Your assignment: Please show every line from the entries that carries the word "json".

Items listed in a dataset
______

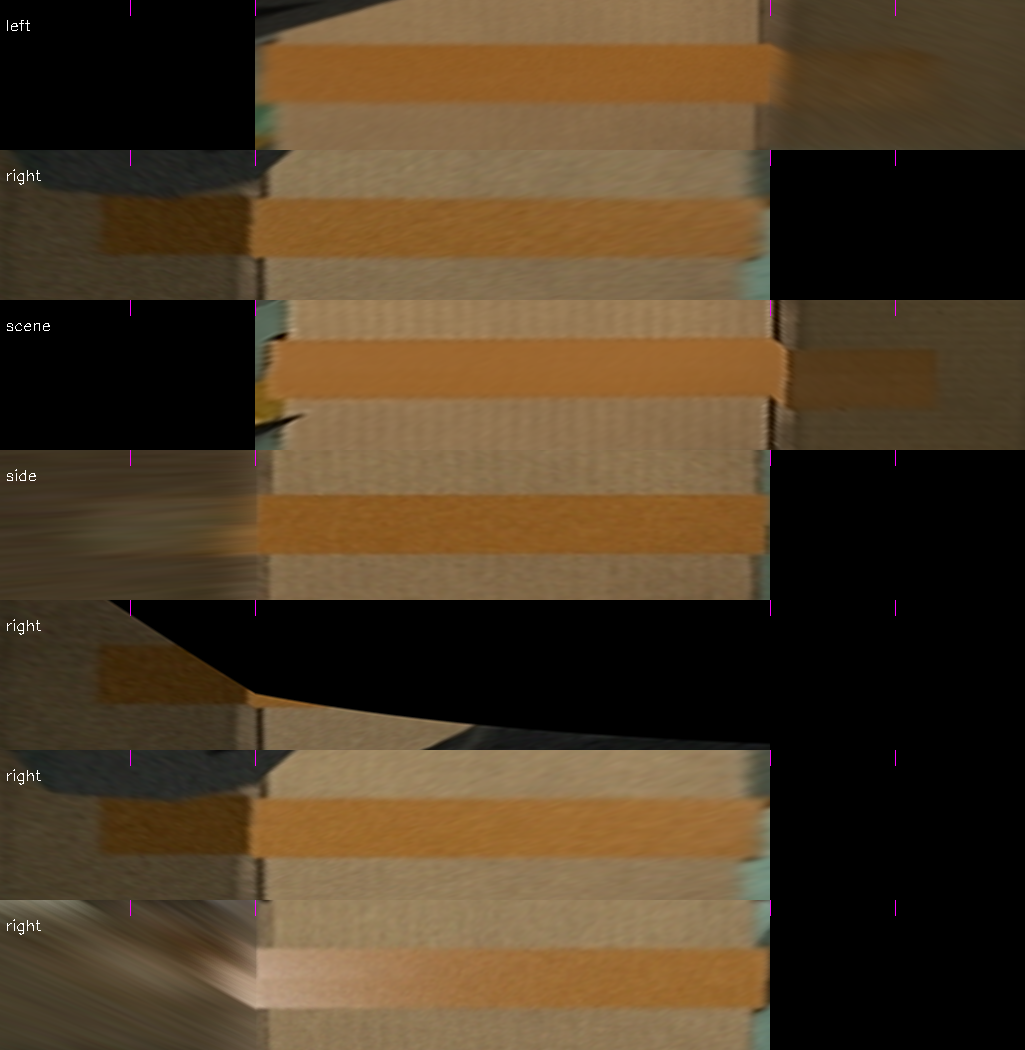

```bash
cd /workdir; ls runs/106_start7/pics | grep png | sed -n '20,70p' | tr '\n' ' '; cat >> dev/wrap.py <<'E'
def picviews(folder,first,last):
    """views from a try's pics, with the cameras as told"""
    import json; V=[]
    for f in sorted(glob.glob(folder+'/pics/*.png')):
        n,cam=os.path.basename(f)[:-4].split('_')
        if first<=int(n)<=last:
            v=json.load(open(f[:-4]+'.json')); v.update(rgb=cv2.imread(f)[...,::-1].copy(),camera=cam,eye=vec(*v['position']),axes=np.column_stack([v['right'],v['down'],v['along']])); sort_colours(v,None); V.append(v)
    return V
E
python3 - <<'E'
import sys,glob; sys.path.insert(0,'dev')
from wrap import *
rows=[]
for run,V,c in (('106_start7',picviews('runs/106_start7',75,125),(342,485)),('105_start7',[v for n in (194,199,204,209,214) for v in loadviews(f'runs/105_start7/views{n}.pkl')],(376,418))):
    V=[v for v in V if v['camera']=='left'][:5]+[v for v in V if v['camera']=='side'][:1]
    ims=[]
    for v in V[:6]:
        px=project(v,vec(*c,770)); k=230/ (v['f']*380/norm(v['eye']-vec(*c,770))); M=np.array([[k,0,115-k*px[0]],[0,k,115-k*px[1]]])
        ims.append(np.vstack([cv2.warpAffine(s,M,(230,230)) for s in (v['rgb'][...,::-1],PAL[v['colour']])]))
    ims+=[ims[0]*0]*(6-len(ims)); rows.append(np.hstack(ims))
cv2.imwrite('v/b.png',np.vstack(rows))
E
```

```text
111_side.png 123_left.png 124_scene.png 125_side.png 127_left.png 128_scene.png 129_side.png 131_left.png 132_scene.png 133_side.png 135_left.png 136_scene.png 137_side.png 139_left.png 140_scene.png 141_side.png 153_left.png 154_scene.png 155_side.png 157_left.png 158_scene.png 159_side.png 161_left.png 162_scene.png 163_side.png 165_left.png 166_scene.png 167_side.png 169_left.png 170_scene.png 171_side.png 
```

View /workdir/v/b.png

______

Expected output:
    import json; V=[]
            v=json.load(open(f[:-4]+'.json')); v.update(rgb=cv2.imread(f)[...,::-1].copy(),camera=cam,eye=vec(*v['position']),axes=np.column_stack([v['right'],v['down'],v['along']])); sort_colours(v,None); V.append(v)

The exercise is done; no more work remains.